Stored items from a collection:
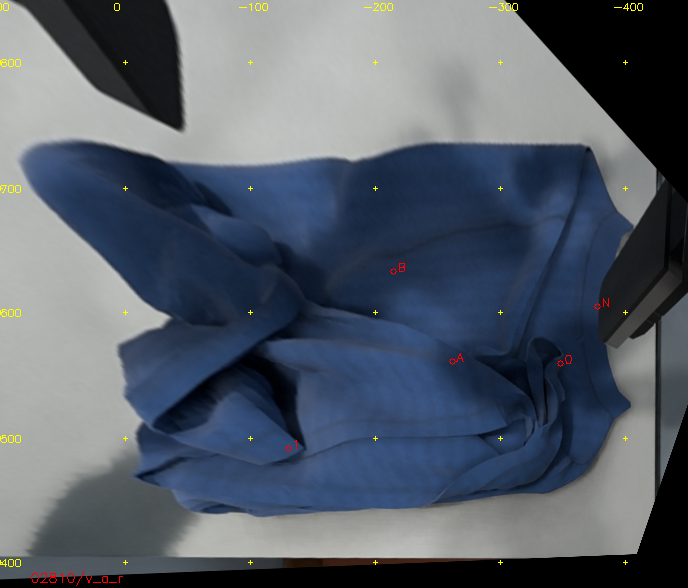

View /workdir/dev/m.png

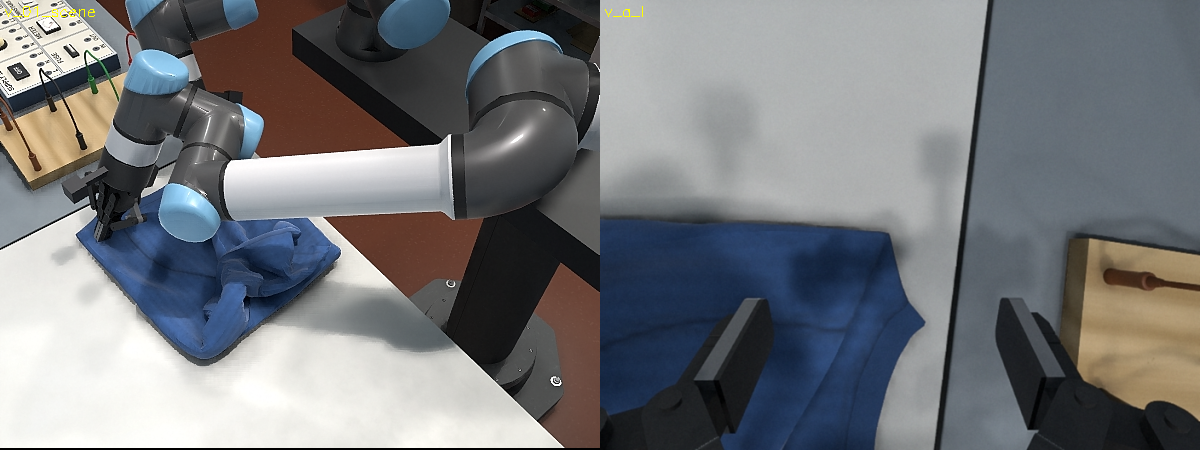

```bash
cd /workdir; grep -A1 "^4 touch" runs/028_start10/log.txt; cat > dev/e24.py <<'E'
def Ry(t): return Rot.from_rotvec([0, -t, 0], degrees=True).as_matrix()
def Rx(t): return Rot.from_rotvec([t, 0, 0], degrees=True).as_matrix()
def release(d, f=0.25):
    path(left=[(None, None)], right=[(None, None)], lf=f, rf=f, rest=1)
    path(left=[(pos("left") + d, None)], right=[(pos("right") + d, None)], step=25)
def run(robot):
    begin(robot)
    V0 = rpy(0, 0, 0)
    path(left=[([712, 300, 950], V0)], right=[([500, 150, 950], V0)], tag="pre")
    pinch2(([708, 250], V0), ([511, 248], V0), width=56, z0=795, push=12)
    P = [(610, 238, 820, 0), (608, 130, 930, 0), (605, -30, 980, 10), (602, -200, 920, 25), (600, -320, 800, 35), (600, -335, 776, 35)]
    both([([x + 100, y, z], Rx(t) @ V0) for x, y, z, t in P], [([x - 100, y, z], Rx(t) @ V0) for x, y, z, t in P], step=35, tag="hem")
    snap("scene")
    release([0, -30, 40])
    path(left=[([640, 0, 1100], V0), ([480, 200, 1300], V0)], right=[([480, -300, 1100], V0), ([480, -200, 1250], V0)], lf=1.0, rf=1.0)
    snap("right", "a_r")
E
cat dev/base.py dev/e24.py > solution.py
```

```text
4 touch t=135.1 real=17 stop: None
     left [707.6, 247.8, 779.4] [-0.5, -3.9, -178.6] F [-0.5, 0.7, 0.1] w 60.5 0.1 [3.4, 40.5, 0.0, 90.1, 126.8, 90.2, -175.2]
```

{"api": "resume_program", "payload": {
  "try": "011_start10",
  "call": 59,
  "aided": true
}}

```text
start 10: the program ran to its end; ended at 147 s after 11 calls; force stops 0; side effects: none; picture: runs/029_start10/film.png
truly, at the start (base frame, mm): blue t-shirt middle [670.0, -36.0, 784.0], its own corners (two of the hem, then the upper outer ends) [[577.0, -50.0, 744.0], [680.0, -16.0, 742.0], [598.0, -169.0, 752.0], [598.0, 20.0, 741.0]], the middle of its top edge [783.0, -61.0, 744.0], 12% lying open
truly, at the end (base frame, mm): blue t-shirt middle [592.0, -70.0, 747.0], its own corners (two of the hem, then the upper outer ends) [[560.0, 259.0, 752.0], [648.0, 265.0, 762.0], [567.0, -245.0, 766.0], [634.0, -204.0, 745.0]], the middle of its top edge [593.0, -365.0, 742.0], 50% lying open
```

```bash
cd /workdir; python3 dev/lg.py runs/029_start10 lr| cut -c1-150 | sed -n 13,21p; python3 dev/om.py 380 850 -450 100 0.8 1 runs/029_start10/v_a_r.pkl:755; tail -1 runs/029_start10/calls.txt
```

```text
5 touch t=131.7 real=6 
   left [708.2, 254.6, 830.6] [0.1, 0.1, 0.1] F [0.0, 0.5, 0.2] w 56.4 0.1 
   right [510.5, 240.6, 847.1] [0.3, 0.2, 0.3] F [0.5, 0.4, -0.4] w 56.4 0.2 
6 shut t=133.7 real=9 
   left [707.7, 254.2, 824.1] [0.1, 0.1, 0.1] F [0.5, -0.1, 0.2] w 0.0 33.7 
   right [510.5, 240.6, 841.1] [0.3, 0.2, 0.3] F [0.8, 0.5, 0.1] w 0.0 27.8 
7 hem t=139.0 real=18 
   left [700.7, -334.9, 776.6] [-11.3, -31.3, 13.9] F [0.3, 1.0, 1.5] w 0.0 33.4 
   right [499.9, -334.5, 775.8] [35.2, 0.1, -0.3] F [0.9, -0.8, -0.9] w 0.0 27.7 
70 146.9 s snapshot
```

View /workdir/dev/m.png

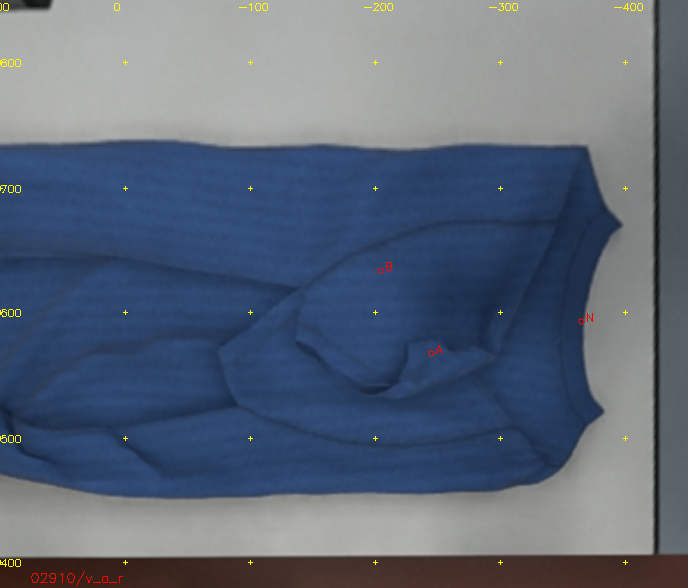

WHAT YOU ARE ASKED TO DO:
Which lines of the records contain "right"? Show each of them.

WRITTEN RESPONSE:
    path(left=[(None, None)], right=[(None, None)], lf=f, rf=f, rest=1)
    path(left=[(pos("left") + d, None)], right=[(pos("right") + d, None)], step=25)
    path(left=[([712, 300, 950], V0)], right=[([500, 150, 950], V0)], tag="pre")
    path(left=[([640, 0, 1100], V0), ([480, 200, 1300], V0)], right=[([480, -300, 1100], V0), ([480, -200, 1250], V0)], lf=1.0, rf=1.0)
    snap("right", "a_r")
   right [510.5, 240.6, 847.1] [0.3, 0.2, 0.3] F [0.5, 0.4, -0.4] w 56.4 0.2 
   right [510.5, 240.6, 841.1] [0.3, 0.2, 0.3] F [0.8, 0.5, 0.1] w 0.0 27.8 
   right [499.9, -334.5, 775.8] [35.2, 0.1, -0.3] F [0.9, -0.8, -0.9] w 0.0 27.7 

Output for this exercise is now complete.